Our Focus: Housing for All

Deep Community Commitment

Supporting the community is in the DNA of Canopy Realtor® Association, and today the Canopy Housing Foundation is the biggest manifestation of that long-term commitment. 

The Foundation is well known for its annual Realtors® Care Day, its well-established Habitat Support and Community Grants programs and much more. New to Haywood County in 2020, the Foundation was a key reason the Realtors® there chose to become a part of Canopy Realtor® Association in 2019. Haywood officially became part of the Association on January 1, 2020.

Looking Back

Charitable activities by the Association date back many decades. A surge in the group’s philanthropic activity in the 1970s set the stage for an ongoing charitable emphasis since that time.

Here are 1970s highlights: raised $7,000 to help with the restoration of the Statue of Liberty in New York, was active in the Make America Better Committee, undertook beautification efforts and participated in the Light the Night campaign against crime. 

In 1973, the Association began an annual golf tournament in honor of Will Crutcher, who served as Association president in 1967 and died in his 50s. The tournament would be held for decades.

In the early 1980s, the Association’s Community Revitalization Committee raised money and renovated four dilapidated houses just east of uptown Charlotte, then gave the refurbished homes to the city to rent to low-income families. Community work such as this was a precursor to Charlotte becoming one of the early Habitat for Humanity chapters in the U.S. and the Association being a strong Habitat supporter.

Establishing the Foundation

In 1985, the Association established a Charitable Foundation. In 1987, the Foundation raised $50,000 for the Charlotte chapter of Habitat — an amount that included $22,000 from a Charlotte reception that attracted former President Jimmy Carter and his wife, Rosalynn, in town for a Habitat building blitz. 

The next year, in 1988, the Foundation raised $17,000 for the local Habitat chapter. Realtors® also built a house during annual Habitat campaigns in the late 1980s and into the 1990s.

In 1990, the Foundation raised more than $20,000 through a local designer house and “Wheel of Fortune” event. The funds helped sponsor “Housing Help,” which connected people with housing resources. 

Also in the early 1990s, the Foundation supported One Special Christmas to benefit the region’s Empty Stocking Fund during the holidays. Working with the Central Piedmont Community College Woodworkers, the two groups raised $40,000 for One Special Christmas in 1990. Five years later, the effort brought in $70,000. 

Focus on Housing

The Foundation continued to support good causes in the 2000s. Beginning in 2001 and continuing under four successive presidents — Mike Rash, Bill Mathers, Tony Smith and David Barnhardt — the idea of focusing exclusively on community housing needs and formalizing the Foundation’s financial structure emerged. The effort included the establishment of an endowment fund at the Foundation For The Carolinas, which occurred in spring 2003. 

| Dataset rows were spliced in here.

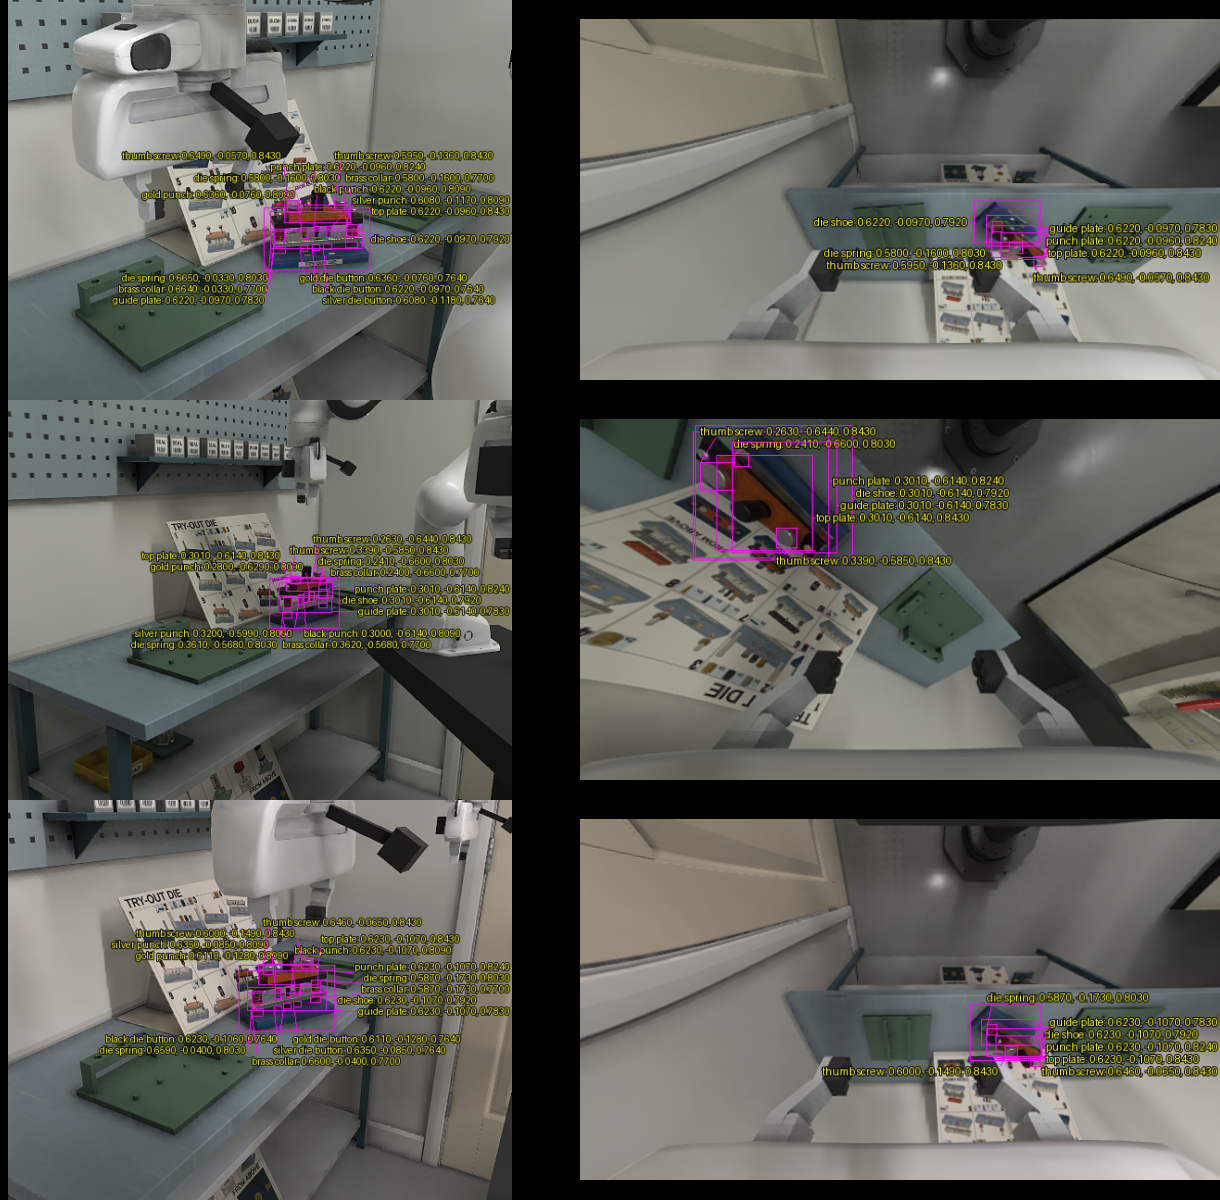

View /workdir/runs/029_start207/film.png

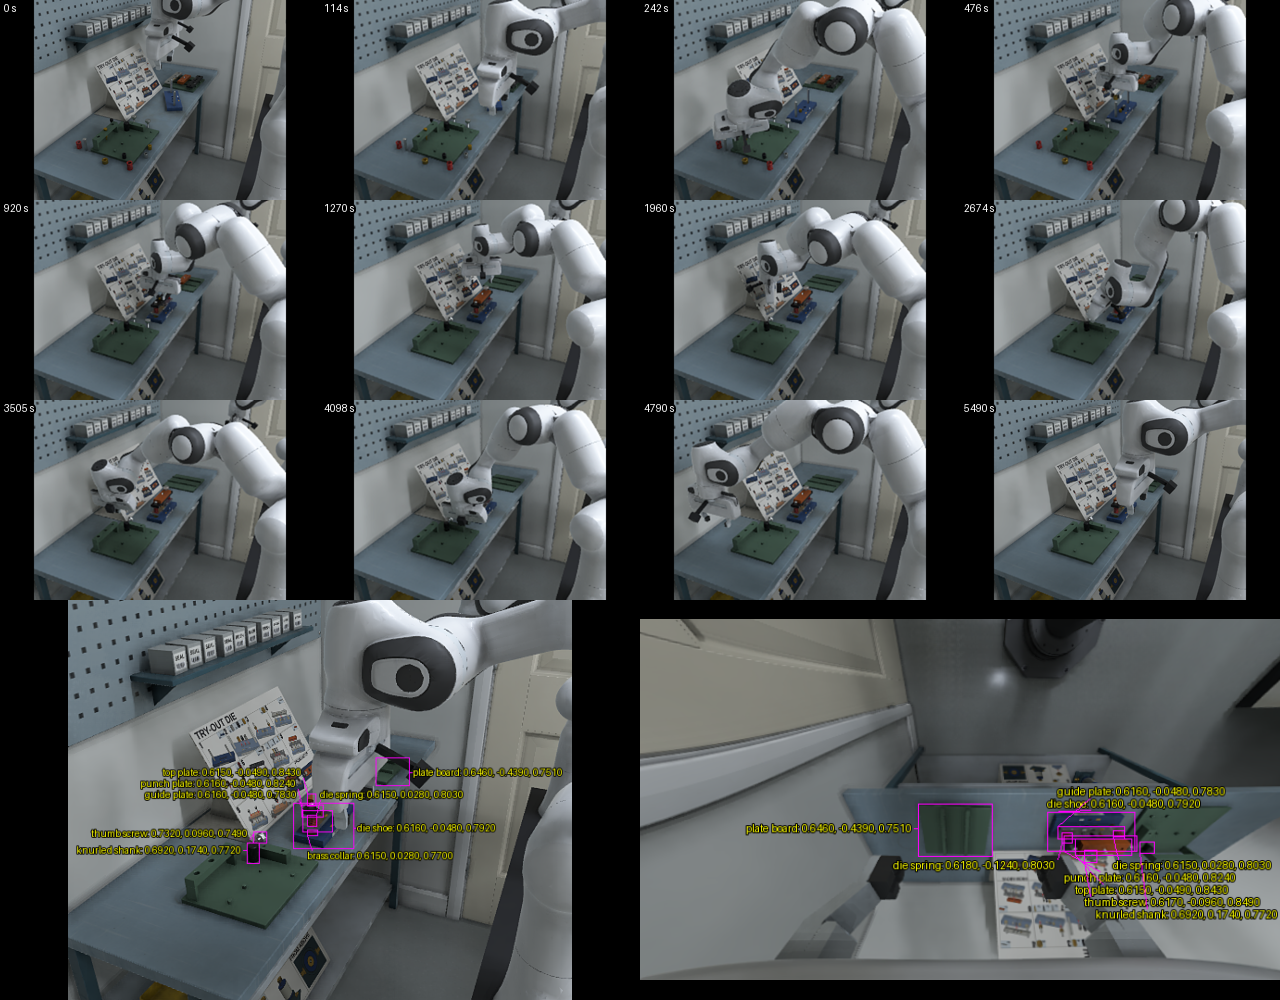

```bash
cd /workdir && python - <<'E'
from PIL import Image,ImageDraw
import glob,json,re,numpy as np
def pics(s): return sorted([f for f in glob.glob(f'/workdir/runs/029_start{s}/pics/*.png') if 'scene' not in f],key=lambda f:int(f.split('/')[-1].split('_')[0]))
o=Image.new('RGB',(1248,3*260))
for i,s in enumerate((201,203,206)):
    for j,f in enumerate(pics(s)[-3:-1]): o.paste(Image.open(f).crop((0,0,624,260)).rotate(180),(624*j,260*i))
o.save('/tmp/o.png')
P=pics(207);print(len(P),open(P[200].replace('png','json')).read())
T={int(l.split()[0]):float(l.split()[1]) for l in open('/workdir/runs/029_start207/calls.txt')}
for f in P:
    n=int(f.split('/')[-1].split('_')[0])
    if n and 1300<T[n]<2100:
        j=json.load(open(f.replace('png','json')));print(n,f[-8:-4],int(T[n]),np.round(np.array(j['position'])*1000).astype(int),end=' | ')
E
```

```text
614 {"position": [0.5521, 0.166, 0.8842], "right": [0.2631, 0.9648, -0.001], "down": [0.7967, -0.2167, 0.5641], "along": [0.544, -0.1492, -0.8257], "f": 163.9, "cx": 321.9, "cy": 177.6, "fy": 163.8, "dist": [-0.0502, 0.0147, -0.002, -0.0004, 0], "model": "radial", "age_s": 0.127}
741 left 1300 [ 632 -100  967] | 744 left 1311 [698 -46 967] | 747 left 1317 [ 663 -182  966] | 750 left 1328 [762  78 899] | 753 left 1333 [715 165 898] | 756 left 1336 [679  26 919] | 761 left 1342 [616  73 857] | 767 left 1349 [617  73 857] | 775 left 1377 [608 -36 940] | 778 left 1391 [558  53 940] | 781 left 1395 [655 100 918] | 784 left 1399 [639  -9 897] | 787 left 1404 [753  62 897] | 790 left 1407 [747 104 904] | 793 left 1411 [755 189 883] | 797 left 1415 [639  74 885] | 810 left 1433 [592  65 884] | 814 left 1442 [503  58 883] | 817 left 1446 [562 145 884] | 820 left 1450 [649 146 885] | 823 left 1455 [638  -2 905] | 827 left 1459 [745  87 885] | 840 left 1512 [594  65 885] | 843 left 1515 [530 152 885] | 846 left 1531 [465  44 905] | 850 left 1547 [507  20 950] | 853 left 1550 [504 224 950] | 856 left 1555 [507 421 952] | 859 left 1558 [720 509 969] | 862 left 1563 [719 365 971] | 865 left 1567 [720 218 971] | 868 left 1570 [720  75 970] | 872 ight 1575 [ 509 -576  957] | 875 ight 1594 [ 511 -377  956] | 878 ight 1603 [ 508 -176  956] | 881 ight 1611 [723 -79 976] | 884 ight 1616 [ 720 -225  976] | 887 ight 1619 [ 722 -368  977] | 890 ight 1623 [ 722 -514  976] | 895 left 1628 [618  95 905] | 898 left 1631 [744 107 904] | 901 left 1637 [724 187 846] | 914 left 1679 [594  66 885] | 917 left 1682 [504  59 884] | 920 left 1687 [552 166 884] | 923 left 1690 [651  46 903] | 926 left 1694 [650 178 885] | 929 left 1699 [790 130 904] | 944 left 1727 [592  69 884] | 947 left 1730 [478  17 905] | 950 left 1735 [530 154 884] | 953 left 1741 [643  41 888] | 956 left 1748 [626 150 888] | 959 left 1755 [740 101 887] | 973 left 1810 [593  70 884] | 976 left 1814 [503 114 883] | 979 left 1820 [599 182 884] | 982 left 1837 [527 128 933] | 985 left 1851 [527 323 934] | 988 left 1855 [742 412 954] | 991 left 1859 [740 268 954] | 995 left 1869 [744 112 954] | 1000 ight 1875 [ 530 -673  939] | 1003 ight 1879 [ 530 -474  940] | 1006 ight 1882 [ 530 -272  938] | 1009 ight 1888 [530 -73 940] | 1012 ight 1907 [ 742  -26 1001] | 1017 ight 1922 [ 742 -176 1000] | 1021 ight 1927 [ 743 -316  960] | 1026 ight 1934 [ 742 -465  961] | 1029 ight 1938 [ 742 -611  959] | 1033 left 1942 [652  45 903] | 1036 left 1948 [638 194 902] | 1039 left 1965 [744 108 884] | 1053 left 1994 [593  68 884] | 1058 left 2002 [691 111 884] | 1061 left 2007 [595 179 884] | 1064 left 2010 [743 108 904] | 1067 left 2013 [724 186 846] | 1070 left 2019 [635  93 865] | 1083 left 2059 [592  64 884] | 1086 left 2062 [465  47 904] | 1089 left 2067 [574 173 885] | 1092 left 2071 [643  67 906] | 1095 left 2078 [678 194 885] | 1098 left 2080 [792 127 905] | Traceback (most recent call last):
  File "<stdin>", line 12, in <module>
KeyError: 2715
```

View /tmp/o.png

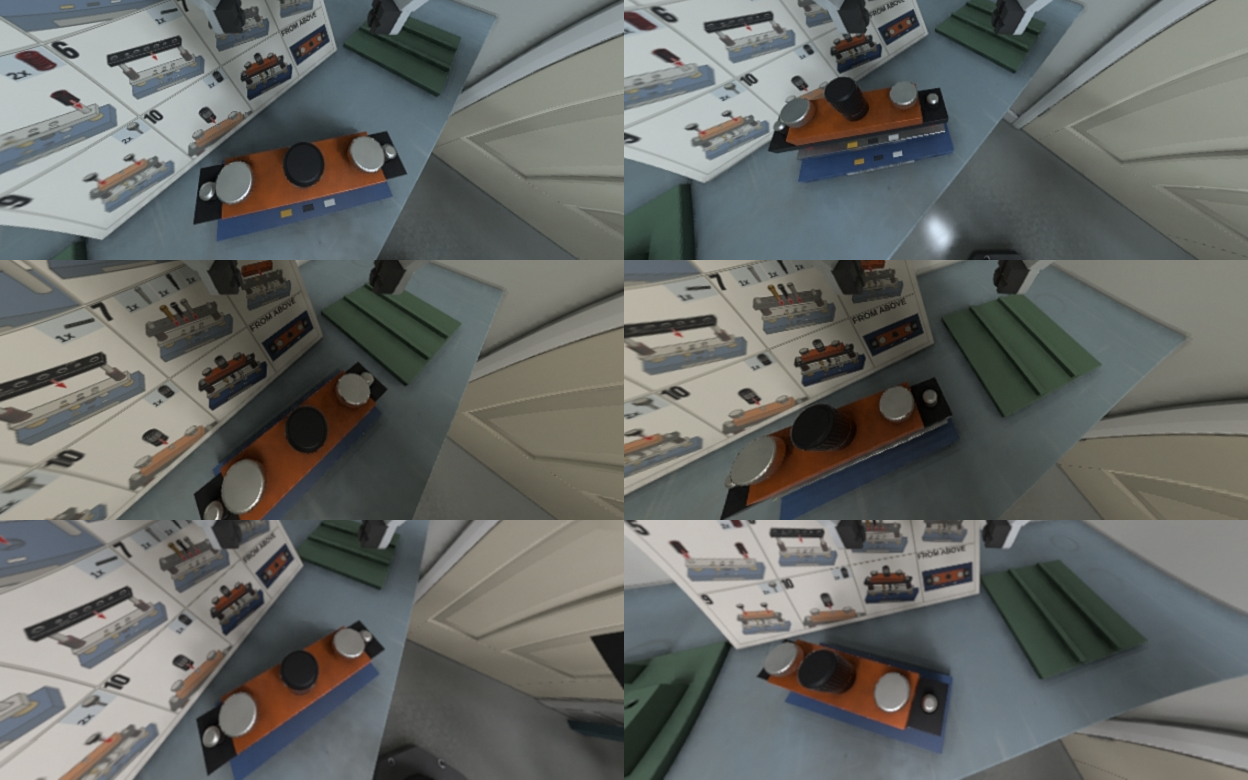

Several months later, in August 2003, the name of the Foundation was changed to the Housing Opportunity Foundation. Its charge was to focus on housing for all and continue the Association’s Home Giveaway program, which had begun in 2002.

The Home Giveaway

David Barnhardt, president in 2004, remembers the Home Giveaway program well. It consisted of a drawing for a new house among first-time buyers who made well below the county’s median income and who had completed a homeownership program through the Charlotte-Mecklenburg Housing Partnership (now DreamKey Partners). “I got to hand the keys of a free house to someone — that’s pretty incredible,” Barnhardt recalls. 

The Home Giveaway ran from 2002 through 2007, with the exception of 2003, when the Housing Opportunity Foundation was being organized. 

Realtors® Care Day and More

To impact housing in an even bigger way, the Foundation discontinued the Home Giveaway after 2007 and began Realtors® Care Day in 2009. It’s been held every year since except for 2020, when the coronavirus pandemic forced cancellation. In 2021, the event is slated to be held on September 24 provided it can be done safely because of the pandemic. 

Realtors® Care Day consists of agents fanning out by the hundreds in Mecklenburg, Iredell (and soon Haywood) counties to do repairs and projects to help low- to moderate-income homeowners stay in their homes. 

Since its start, Realtors® Care Day has assisted 271 families and nonprofits for a collective economic impact of more than $1 million. The Foundation has also added other notable programs through the years: the Humanitarian Award in 2007, the Strides for Shelter 5K Run/Walk and Project R.E.A.C.H. in 2016, and the Pearl Society benefactor group and YES Award in 2019.

Overall, the Foundation’s success derives from Realtors® understanding the impact of their Foundation and having a longstanding commitment to community involvement.